In Punkto Einfallsreichtum bezüglich der Aufgaben lässt Penumbra
keine Wünsche offen: zu den vielfältigen Geschicklichkeitseinlagen gehört etwa das
Schleppen, das zielgerichtete Bewegen oder Werfen eines Gegenstandes. Es gibt
Schleichelemente, wir müssen über bewegte Plattformen springen, Kisten und Kartons so
zusammenstellen, dass wir über ein Hindernis hüpfen können oder schnell rennend ein
gewisses Ziel erreichen usw..
Und was ist mit richtigen Rätseln, fragt sich natürlich der
geneigte Adventurespieler? Auch die gibt es neben den oben beschriebenen Aufgaben und zwar
in einer äußerst breit gefächerten Palette.

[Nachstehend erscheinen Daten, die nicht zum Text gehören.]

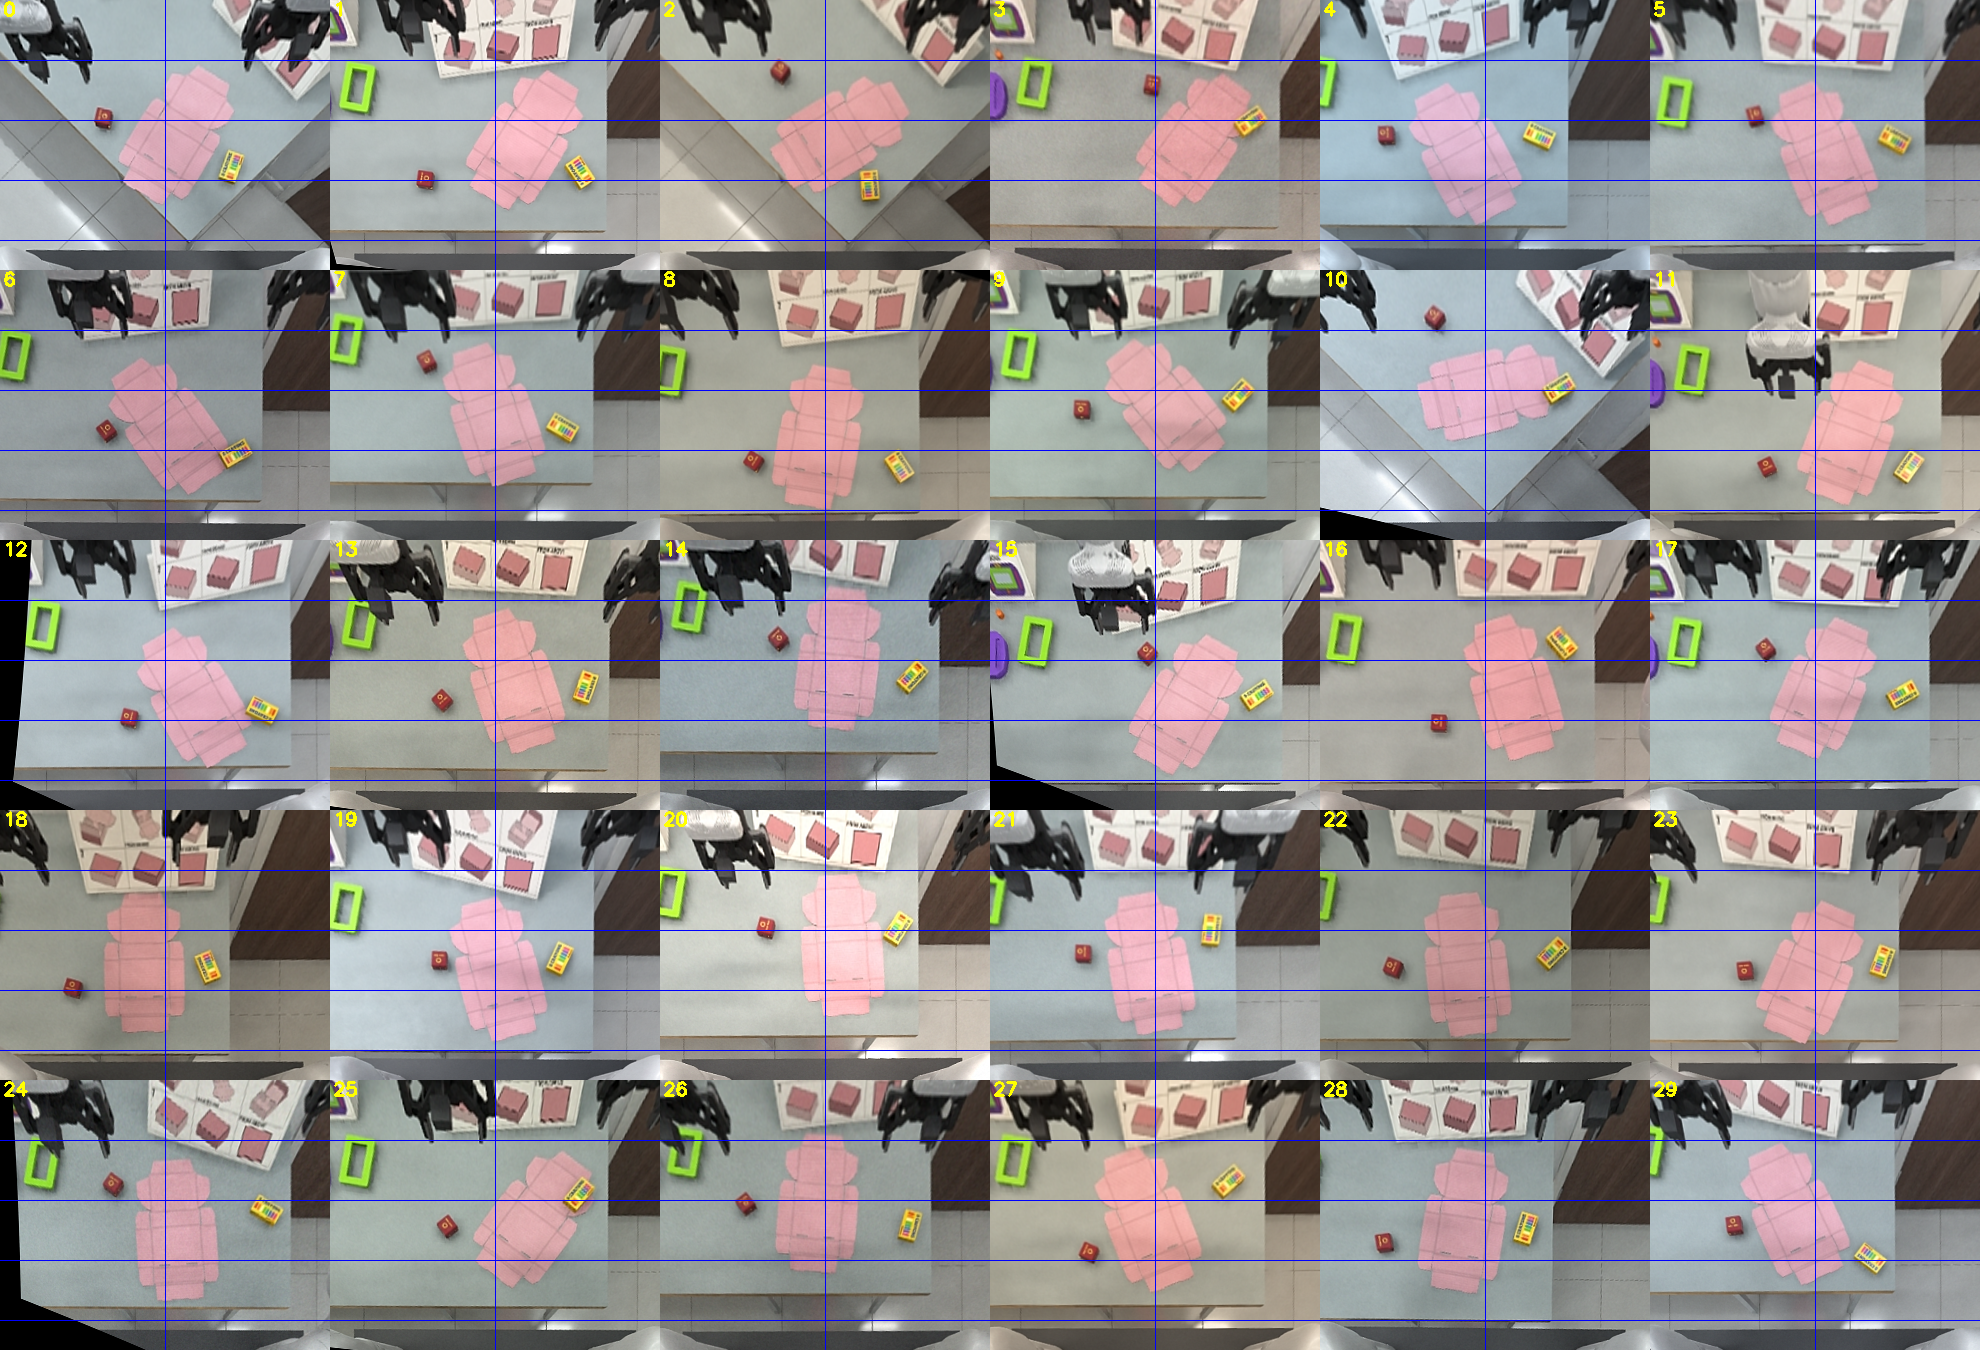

Man muss nicht nur jede Menge Hebel
betätigen, auch sind Türcodes zu knacken, Maschinen und Computer müssen bedient oder
repariert, Chemikalien zusammengerührt, Gegenstände wie Werkzeuge aufgehoben und an
richtiger Stelle benutzt werden, manchmal auch im Inventar miteinander und vieles mehr.
Dabei ist der Schwierigkeitsgrad ab und zu schon etwas schwerer. Das Suchen nach dem
richtigen Weg in den Gängen des Stollensystems ist ebenfalls ein Bestandteil der
Aufgaben, jedoch helfen hier Schilder, die an jeder Ecke den rechten Weg weisen.
Das wirklich Einzigartige und Innovative an Penumbra ist aber, dass
die Rätsel bestens mit den Geschicklichkeitsaufgaben kombiniert wurden und man wie bei
Fahrenheit Bewegungen nachahmen muss - nur dass bei der Durchführung der Aufgaben, wie
schon im Punkt Grafik beschrieben, noch wesentlich mehr die physikalisch korrekten Regeln
mit einbezogen werden.
Ein einfaches Beispiel: Will man eine Schublade oder ein Ventilrad
öffnen, muss man mit der linken Maustaste den entsprechenden Gegenstand jeweils
festhalten und die Öffnen"-Bewegung mit der Maus nachmachen. Bei dem Ventilrad
muss man dafür eine kreisförmige, bei der Schublade eine gerade Bewegung machen. Wenn
wir sie zu feste zuknallen, geht sie wieder ein stückweit auf. Denn auch das können wir
mit Hilfe der sensiblen Steuerung bestimmen. Und so lässt sich ein leichter Karton nur
mit Hilfe der Maus bewegen, während wir bei einer schweren Kiste zusätzlich mit den
Richtungstasten nachhelfen müssen. Bis man hinbekommt, wie man z.B. ziemlich zu Beginn
des Spiels einen Stein aufhebt und an eine andere Stelle trägt, wird an entsprechender
Stelle aber jeweils genau beschrieben und benötigt nur anfangs ein bisschen Übung,
Hierzu gibt es den Interaktionsmodus, den man per R-Taste aktivieren
sollte, um besser mit kleinen Gegenständen hantieren zu können. Kann man einen
Gegenstand verwenden, verwandelt sich der Cursor in eine zupackende" Hand, kann
man einen Gegenstand betrachten, wird er zum Auge"-Cursor.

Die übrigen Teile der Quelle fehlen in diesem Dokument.